Ciscaucasian hamster
- Conservation status: Least Concern (IUCN 3.1)

Scientific classification
- Kingdom: Animalia
- Phylum: Chordata
- Class: Mammalia
- Infraclass: Placentalia
- Order: Rodentia
- Family: Cricetidae
- Subfamily: Cricetinae
- Genus: Mesocricetus
- Species: M. raddei
- Binomial name: Mesocricetus raddei (Nehring, 1894)
- Synonyms: Cricetus nigricans (Brandt, 1832); Cricetus raddei Nehring, 1894; Mesocricetus nigriculus Nehring, 1898; Mesocricetus raddei avaricus Ognev & Heptner, 1927;

= Ciscaucasian hamster =

- Genus: Mesocricetus
- Species: raddei
- Authority: (Nehring, 1894)
- Conservation status: LC
- Synonyms: Cricetus nigricans (Brandt, 1832), Cricetus raddei Nehring, 1894, Mesocricetus nigriculus Nehring, 1898, Mesocricetus raddei avaricus Ognev & Heptner, 1927

Species of rodent

The Ciscaucasian hamster (Mesocricetus raddei) is a species of rodent in the family Cricetidae. It is also known as the Georgian hamster and is found only in Georgia and Russia. The scientific name of this species honors the German naturalist Gustav Radde.

==Distribution and habitat==

This hamster occurs on the northern slopes of the Caucasus and Ciscaucasia, between Dagestan, the Don River and the Sea of Azov. It is also known from a single record in Georgia. It appears to be extending its range north and north-westwards in its plains habitats but in the mountains the population remains stable. It is found in grassy steppes and also mountain steppes at elevations from 1600 to 2300 m above sea level. It favours pasture and cultivated land and also occurs in belts of trees and rough grass between fields but not in dense woodland.
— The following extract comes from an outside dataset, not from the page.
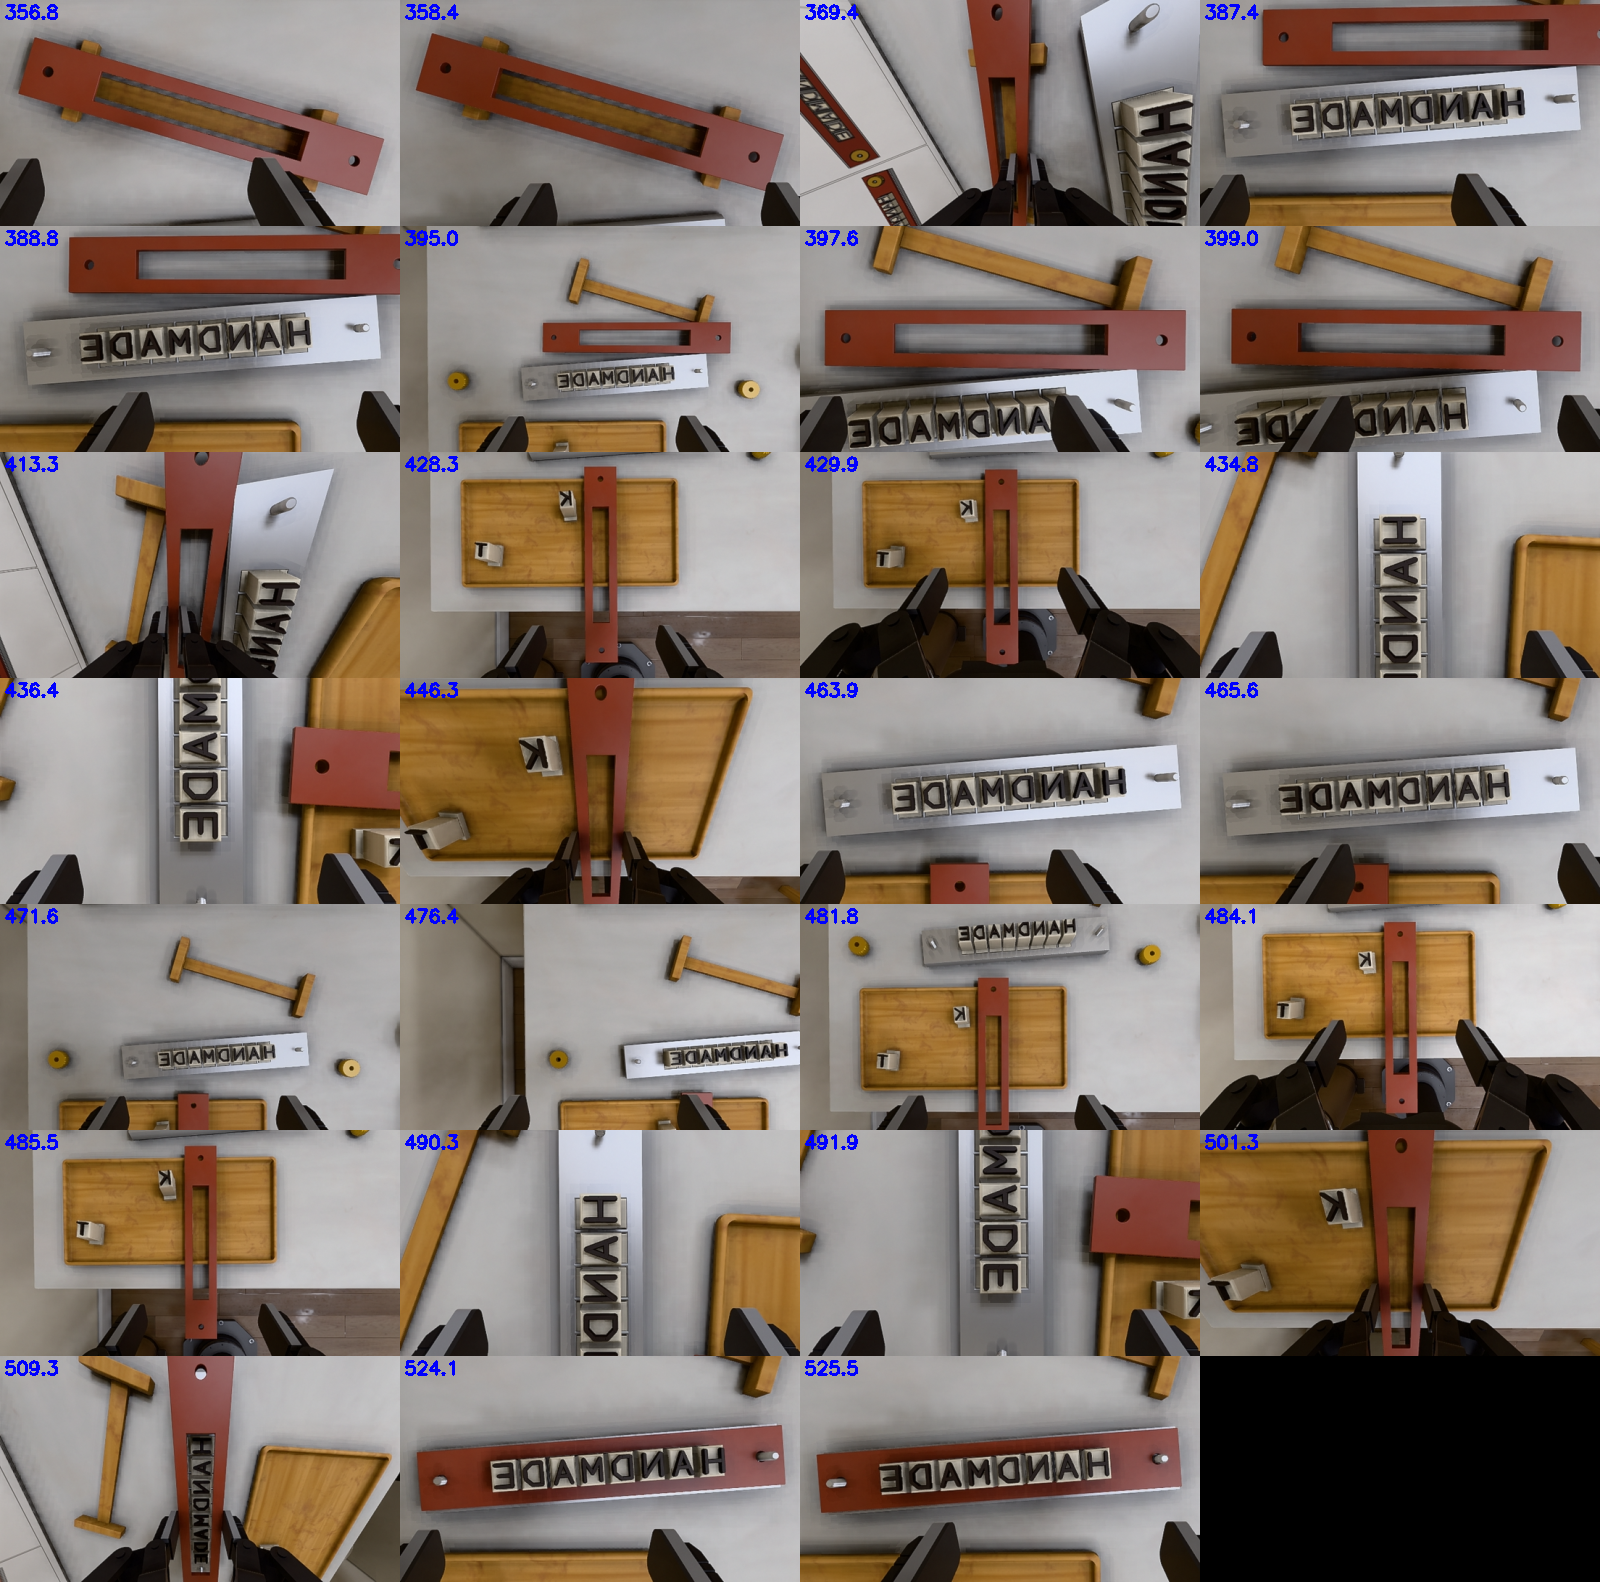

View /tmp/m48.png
==Morphology and biology==
Hamsters of the species found in mountainous regions are larger than the ones found on the plains. They are about 28 cm long with a short tail, 1.5 cm long. They are yellowish-brown above with creamy white throat and underparts and a black ventral region. There are two broad black stripes at the shoulder and the ears are large and rounded. This hamster is considered an agricultural pest. It is mainly nocturnal, emerging at dusk to feed on grasses and herbs in spring and early summer, and on seeds, crops and roots in the autumn. The burrow is extensive and has several exits in the mountain subspecies but only one on the plains. Large stores of food (up to 16 kg) are laid up in the autumn before hibernation which lasts for four to six months depending on the temperature and altitude. This food is mostly eaten in the spring upon emergence from hibernation. In the mountains there are two generations each year but on the plains there may be three or four. Litter size is up to twenty and averages about twelve. This fecundity means that the species can recover quickly after harsh winters and the population size is subject to considerable fluctuations.

==Economic significance==
In some years M. raddei becomes a considerable pest of agricultural crops. It can damage cereals and perennial grasses, disrupt potato plantings, melon fields and vegetable gardens. Close to the burrow the vegetation may be completely destroyed. It is sometimes trapped for its fur.